Venezuela Unrest: Death toll in violent protests rises to 34
The death toll in the Venezuelan protests increased to 34 after another young man was killed in Caracas on Wednesday amid escalating tensions provoked by the government"s call for a rewrite of the constitution.
The death toll in the Venezuelan protests increased to 34 after another young man was killed in Caracas on Wednesday amid escalating tensions provoked by the government's call for a rewrite of the constitution.
Thousands of protesters made their ways to the Parliament in the west of the city and ended up clashing with security forces who have been blocking roads and dispersing the protest with tear gas and rubber bullets.
The violence escalated as a group of demonstrators began throwing stones and Molotov cocktails at the tanks and officers from the Bolivarian National Police (PNB) and the Bolivarian National Guard (GNB).
The confrontation lead to the death of a young man, who was shot in the neck, according to Interior Minister Nestor Reverol, who did not provide more details about the suspected assailants.
Authorities also said that more than 180 people were injured, including six Venezuelan members of Parliament.
The opposition alliance, Democratic Unity Roundtable (MUD), said the opposition MP's Julio Montoya, Gaby Arellano, Miguel Pizarro, Ivlev Silva, Williams Davila and Parliament vice-president Freddy Guevara were among those injured.
The opposition further explained that Guevara and Montoya were injured by the impact of tear gas canisters but both of them are now under medical attention and safe.
The opposition announced that it will remain in the streets until the constitutional order of the country is restored, which they claimed was disrupted when the Supreme Court assumed the functions of Parliament.
Although the measure was reversed within a few days, the opposition demanded that those judges who issued the ruling be dismissed. They also called for elections for all public posts, including the president.

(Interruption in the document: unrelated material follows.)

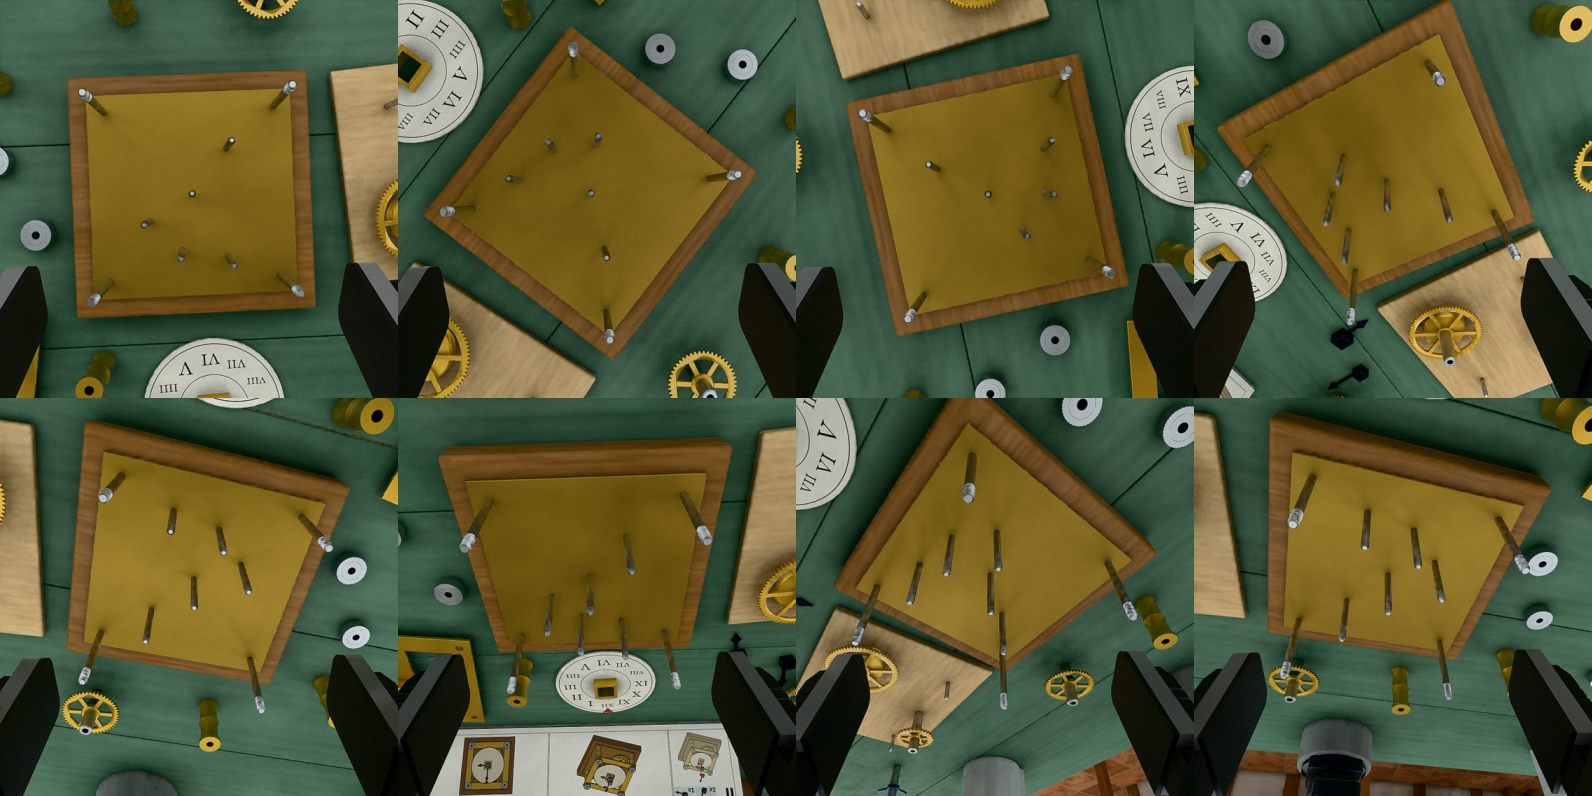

Venezuelan President Nicolas Maduro's initiative to elect a Constituent Assembly to reform the country's constitution has been badly received by the opposition who claimed it is another attempt by the executive to hold onto power.
The proposal, which was legalized in the National Electoral Council on Wednesday by Maduro himself, has given new reasons for opponents to protest in the streets.
The Student Movement, which gathers opposition students from the largest and most important universities in the country, announced a round of new demonstrations in all educational institutions.
Maduro responded to the violence caused during and after the protests, saying that an "armed insurgency" against the Republic has emerged since the opposition began to demonstrate and that he has given the order to search for these armed groups that he claimed have risen against the people.
In his speech, Maduro said that the country is heading towards "a coup" and that they are trying to defeat him, although he added that "much remains to be done."
Maduro also blamed the president of the parliament, the opposition leader Julio Borges, for the "crimes" and the acts of violence happening in the country.
The "original constituent power" to convene a constitutional assembly was announced by the president Monday as the only alternative to achieve peace and control the "coup".
The Venezuelan president made this move after a month of anti-government protests during which the opposition was calling for regional elections, the release of political prisoners and the opening of a humanitarian channel to let food and medicines enter the country.